I can see a similar problem with this article - the author notices that LLMs produce a lot of errors - then concludes that they are useless and produce only simulacrum of work. The author has an interesting observation about how llms disrupt the way we judge knowledge work. But when he concludes that llms do only simulacrum of work - this is where his arguments fail.


Gee, a thing by a guy, with a name. What are you saying exactly? So the test in question is a test the LLM is asked to carry out, right? Then your point is that if it's a load of vacuous flannel 49% of the time, but meaningful 51% of the time, on average this is genuine work so we can't complain about the 49%?

Wait, you're probably talking about the test of discarding a report based on something superficial like spelling errors.
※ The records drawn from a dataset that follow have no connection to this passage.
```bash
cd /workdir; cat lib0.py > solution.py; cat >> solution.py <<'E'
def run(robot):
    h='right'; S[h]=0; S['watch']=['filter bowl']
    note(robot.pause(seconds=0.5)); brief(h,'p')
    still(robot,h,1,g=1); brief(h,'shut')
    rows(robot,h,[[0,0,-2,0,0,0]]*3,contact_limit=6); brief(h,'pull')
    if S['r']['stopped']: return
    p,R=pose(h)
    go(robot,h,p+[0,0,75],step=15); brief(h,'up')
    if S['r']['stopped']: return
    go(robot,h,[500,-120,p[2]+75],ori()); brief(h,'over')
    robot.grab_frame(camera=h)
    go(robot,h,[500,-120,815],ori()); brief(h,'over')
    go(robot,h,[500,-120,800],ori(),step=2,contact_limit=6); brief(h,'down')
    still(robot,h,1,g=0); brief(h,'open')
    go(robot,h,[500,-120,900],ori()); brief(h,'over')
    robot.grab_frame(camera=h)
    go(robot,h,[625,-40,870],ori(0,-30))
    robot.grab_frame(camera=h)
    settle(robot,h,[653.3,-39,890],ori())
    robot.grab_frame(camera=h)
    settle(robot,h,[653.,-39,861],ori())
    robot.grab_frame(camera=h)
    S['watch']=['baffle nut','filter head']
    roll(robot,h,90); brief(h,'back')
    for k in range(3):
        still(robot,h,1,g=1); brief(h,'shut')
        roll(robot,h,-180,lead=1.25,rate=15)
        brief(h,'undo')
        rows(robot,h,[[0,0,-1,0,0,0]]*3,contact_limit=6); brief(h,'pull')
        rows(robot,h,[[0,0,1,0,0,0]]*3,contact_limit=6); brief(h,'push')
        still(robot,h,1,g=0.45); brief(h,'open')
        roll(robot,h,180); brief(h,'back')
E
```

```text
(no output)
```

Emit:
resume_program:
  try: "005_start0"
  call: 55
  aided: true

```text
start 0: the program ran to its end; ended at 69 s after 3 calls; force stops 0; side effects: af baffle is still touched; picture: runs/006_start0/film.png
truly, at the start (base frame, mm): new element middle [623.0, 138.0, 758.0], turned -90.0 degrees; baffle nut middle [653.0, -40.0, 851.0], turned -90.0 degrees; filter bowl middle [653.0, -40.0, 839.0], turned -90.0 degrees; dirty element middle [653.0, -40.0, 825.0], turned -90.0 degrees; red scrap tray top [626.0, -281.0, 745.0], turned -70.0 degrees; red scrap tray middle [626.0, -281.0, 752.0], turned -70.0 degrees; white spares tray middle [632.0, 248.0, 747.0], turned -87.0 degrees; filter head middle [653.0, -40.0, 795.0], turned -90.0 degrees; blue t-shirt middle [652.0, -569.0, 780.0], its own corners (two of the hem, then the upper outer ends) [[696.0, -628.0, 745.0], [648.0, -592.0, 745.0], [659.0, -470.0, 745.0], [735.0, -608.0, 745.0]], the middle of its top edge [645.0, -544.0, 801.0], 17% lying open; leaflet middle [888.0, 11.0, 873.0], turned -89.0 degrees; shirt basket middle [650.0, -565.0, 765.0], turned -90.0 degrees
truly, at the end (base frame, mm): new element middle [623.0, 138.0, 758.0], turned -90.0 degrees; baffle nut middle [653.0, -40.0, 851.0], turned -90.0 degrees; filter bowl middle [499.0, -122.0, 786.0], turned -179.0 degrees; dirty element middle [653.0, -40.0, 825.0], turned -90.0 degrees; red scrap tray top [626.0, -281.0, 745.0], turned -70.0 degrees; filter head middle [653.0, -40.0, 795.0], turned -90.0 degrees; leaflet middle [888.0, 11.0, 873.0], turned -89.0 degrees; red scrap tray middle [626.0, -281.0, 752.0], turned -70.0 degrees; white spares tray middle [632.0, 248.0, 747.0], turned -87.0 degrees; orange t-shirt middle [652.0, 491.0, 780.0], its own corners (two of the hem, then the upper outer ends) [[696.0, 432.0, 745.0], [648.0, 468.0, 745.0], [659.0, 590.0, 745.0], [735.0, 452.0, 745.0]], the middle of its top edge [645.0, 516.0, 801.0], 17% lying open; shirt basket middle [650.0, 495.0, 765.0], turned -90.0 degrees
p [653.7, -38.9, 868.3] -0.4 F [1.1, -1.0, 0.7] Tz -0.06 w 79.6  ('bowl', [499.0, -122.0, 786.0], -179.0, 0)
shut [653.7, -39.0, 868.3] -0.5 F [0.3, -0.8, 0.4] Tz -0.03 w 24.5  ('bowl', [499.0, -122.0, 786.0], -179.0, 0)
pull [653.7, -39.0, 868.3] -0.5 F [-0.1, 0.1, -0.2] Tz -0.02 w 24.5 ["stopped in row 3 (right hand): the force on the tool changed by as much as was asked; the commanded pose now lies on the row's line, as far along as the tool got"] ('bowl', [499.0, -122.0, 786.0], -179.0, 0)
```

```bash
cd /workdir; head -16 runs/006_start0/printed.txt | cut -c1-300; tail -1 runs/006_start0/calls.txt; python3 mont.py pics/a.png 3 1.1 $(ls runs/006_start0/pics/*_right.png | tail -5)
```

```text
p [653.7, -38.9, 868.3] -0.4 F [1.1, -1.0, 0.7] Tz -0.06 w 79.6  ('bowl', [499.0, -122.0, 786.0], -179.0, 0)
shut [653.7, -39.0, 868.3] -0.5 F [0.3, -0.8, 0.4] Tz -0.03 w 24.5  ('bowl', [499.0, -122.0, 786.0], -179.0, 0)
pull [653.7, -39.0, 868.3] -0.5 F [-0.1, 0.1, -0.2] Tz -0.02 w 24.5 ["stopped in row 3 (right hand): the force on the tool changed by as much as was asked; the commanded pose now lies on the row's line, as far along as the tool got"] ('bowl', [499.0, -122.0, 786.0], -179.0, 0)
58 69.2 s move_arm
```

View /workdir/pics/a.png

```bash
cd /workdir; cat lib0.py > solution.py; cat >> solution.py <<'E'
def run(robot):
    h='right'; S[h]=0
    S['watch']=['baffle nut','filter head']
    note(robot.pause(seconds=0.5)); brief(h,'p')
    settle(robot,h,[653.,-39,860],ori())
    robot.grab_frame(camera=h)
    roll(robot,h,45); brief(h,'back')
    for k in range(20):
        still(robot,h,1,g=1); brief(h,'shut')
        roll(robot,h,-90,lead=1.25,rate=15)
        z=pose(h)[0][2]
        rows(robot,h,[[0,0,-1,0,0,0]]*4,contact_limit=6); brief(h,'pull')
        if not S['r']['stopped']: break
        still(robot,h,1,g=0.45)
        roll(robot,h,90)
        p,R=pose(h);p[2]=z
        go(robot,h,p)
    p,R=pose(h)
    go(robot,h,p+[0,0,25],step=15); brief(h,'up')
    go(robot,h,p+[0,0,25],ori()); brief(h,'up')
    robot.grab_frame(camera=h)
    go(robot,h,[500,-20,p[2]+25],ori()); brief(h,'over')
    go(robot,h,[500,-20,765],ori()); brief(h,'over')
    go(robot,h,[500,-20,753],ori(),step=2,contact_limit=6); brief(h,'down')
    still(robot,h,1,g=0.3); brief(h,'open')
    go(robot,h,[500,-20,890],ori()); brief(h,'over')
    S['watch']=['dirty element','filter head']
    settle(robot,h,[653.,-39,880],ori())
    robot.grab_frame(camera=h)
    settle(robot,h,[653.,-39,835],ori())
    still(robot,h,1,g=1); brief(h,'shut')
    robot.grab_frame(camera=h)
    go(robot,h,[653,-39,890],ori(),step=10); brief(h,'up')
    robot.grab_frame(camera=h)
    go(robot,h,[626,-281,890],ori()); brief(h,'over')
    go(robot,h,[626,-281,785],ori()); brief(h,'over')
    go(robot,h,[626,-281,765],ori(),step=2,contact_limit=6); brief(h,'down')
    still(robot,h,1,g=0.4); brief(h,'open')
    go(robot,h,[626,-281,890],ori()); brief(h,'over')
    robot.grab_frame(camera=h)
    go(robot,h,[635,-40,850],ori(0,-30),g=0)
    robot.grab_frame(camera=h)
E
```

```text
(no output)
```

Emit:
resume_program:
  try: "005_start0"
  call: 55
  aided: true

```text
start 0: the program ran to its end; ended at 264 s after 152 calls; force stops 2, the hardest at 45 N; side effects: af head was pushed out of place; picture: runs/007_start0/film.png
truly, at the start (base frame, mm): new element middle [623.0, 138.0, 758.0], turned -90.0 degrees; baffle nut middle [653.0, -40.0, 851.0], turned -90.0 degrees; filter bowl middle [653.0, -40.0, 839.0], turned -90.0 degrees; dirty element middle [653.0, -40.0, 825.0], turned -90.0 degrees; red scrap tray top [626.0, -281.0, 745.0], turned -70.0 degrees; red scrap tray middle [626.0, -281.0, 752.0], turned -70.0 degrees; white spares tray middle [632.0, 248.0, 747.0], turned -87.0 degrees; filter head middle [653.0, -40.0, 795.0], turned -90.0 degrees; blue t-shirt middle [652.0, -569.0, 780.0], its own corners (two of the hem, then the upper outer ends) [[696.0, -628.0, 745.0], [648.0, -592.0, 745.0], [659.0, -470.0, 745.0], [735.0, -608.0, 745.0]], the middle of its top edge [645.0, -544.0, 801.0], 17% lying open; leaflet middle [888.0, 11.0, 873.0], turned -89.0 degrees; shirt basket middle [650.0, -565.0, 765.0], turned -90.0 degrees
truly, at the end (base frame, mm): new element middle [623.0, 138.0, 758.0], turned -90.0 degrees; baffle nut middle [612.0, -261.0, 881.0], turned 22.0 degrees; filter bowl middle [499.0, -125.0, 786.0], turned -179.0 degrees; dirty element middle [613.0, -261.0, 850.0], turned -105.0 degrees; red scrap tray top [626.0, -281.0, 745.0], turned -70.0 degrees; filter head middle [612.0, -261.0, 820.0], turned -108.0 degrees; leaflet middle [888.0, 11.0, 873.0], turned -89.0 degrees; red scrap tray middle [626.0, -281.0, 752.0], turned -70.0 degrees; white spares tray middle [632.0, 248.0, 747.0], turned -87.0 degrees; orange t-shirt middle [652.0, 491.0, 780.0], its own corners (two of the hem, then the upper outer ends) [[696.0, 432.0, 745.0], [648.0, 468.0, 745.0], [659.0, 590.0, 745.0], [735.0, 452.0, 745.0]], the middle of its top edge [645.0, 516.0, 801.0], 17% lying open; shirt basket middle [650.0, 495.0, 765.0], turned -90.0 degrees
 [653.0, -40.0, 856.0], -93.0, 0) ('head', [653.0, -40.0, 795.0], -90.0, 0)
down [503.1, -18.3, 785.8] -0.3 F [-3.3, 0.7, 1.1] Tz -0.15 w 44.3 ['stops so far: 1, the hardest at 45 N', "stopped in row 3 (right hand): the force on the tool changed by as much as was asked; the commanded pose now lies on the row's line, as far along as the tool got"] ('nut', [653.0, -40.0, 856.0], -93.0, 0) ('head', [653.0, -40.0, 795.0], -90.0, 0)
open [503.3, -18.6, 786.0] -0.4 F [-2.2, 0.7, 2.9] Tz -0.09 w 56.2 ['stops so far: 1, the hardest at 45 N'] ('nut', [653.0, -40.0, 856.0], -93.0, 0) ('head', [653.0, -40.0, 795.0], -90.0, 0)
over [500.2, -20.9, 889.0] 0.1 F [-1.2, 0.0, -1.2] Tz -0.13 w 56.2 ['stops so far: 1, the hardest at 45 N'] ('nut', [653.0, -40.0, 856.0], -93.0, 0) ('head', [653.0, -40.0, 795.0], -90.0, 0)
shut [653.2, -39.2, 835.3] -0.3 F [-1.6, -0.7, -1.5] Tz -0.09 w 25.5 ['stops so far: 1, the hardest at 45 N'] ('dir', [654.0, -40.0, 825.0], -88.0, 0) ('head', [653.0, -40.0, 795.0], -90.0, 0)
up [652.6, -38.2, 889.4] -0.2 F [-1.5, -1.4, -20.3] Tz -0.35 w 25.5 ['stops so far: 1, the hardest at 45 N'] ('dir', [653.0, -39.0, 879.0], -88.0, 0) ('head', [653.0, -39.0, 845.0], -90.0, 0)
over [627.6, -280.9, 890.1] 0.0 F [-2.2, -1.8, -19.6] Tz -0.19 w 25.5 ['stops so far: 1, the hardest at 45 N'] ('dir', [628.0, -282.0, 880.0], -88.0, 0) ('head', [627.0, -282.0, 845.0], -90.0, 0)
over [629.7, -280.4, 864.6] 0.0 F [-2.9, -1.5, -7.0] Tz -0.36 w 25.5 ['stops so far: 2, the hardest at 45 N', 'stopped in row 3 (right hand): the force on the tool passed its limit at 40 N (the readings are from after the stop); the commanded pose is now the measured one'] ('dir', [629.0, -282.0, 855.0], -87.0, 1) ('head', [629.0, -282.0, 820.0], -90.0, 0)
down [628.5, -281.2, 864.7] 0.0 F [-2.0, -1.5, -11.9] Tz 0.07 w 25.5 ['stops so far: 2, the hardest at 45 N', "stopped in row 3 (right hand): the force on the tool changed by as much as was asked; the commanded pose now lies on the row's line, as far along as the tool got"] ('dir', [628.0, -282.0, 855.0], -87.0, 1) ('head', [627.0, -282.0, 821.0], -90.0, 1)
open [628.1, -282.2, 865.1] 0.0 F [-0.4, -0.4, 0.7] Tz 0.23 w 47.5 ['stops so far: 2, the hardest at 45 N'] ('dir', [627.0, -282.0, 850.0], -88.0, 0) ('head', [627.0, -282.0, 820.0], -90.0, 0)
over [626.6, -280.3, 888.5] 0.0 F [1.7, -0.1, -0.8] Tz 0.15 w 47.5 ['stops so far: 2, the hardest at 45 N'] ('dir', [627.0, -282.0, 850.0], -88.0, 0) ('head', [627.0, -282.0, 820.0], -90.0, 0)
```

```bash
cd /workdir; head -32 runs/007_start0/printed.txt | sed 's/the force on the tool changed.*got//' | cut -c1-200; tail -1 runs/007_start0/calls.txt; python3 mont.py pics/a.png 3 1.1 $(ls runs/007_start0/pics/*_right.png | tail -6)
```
Which fails with LLMs due to their basic conman personalities and smooth talking. And therefore ..?


> For a test to be useful it needs to have positive Youden’s statistic

This is not true as stated. I'd try to gloss over the absolutes relative to the context, but if I'm totally honest, I'm not sure I understand what idea you're trying to communicate.


I don't know - looks like an interesting idea - but ... I am struggling to put that in a polite manner. When I go into the repo and find out that it does stuff like lip syncing of talking avatars then I start to think what percentage of the development effort goes into marketing?

The idea is for non tech people to relate to agents through a human style interaction - that part is actually only a rfelatively small pice of the system but it brings it to life for people.

Its a way to encapsulate the personality and expertise - at least that's the idea :)


I like how the author notices that it really got a start with cloud computing.